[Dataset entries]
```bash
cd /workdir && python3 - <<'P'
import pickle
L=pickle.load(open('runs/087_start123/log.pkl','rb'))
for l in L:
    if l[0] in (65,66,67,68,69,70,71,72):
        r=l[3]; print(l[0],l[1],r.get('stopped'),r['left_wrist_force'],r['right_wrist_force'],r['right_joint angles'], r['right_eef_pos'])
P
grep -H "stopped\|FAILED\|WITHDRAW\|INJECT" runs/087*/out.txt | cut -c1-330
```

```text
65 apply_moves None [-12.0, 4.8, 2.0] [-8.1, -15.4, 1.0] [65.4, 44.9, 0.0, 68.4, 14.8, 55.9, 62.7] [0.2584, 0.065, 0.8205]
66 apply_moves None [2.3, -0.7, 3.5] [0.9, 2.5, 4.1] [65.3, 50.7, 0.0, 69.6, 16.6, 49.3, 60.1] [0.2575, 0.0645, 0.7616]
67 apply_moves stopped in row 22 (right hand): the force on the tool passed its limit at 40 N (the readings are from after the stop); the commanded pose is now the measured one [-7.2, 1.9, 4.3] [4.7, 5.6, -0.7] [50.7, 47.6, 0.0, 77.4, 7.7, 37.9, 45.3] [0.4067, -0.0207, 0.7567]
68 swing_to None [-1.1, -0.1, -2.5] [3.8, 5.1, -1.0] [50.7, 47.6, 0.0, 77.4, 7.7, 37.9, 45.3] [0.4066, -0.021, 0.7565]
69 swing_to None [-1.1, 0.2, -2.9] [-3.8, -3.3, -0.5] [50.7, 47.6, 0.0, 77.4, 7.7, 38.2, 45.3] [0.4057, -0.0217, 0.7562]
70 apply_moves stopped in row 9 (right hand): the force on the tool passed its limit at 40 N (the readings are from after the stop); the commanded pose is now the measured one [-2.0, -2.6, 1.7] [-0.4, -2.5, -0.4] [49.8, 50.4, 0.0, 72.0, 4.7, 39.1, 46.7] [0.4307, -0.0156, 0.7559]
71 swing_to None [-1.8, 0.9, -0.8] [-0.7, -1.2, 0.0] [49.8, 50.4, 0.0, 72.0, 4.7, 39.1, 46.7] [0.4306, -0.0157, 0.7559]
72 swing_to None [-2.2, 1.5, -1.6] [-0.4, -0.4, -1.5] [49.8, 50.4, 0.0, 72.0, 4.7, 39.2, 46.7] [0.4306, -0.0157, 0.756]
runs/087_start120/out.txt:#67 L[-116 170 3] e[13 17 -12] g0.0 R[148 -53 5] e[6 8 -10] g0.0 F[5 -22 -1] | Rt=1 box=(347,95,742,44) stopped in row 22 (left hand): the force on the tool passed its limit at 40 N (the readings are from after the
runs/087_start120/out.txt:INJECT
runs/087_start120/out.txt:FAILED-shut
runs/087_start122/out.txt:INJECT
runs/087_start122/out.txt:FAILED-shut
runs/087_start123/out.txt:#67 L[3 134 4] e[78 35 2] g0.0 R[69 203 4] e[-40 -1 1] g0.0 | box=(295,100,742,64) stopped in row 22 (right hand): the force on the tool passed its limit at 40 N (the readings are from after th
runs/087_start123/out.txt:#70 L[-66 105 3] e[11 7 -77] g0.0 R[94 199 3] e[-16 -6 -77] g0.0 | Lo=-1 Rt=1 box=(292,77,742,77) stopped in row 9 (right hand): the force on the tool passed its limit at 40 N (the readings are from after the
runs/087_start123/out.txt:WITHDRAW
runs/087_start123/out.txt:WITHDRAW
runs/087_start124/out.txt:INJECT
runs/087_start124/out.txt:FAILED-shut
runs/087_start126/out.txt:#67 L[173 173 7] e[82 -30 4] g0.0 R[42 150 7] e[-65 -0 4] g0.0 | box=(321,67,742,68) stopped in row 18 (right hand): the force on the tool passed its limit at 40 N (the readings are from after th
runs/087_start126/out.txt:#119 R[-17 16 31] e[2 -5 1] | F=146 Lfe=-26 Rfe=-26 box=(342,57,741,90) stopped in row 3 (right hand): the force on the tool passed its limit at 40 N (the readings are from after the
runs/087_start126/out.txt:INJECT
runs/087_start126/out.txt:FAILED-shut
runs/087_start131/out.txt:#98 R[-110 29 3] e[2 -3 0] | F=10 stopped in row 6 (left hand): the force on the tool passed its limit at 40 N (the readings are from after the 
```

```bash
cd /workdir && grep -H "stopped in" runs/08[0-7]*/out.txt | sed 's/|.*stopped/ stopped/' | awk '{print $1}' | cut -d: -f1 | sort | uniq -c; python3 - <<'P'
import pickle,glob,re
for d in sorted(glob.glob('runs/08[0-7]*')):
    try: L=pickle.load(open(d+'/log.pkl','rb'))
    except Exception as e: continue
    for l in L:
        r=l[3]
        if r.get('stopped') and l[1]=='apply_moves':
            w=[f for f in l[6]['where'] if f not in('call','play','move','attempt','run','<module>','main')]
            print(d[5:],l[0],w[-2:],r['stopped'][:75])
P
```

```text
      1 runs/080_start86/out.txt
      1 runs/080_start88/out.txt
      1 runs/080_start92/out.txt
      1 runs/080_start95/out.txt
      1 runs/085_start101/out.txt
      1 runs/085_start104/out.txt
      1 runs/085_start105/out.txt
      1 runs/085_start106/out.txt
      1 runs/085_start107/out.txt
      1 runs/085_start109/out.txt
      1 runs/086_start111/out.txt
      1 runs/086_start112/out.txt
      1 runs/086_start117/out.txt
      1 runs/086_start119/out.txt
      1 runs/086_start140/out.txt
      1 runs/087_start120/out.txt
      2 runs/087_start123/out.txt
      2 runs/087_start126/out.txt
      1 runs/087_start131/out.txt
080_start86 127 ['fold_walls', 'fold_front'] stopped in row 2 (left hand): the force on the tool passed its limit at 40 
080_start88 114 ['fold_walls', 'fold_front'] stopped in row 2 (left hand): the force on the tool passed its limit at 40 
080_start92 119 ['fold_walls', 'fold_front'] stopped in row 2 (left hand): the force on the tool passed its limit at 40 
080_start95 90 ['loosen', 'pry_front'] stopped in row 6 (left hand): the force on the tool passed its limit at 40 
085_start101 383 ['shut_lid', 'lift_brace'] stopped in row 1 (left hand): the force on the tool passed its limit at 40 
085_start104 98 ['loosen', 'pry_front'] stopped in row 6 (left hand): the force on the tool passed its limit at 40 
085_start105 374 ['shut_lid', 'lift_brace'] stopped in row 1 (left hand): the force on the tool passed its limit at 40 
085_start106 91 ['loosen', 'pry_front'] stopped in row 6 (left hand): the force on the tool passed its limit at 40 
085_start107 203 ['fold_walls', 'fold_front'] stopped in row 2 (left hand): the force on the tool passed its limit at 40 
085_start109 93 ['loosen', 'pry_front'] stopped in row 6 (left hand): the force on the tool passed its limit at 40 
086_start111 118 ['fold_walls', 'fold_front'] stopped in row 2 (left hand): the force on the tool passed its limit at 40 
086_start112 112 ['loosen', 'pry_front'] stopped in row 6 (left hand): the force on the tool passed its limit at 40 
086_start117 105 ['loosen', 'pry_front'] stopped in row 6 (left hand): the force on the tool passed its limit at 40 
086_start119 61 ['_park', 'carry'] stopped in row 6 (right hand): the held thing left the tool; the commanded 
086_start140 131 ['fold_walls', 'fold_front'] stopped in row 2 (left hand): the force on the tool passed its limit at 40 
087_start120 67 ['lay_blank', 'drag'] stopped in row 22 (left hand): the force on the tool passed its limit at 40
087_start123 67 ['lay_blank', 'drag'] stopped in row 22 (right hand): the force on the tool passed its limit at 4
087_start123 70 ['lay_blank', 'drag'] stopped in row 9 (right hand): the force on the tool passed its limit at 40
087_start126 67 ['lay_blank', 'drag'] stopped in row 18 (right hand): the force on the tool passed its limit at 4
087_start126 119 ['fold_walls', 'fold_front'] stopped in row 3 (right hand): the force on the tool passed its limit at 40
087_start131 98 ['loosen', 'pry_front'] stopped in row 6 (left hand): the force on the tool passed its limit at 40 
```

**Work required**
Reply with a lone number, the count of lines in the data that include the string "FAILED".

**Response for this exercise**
5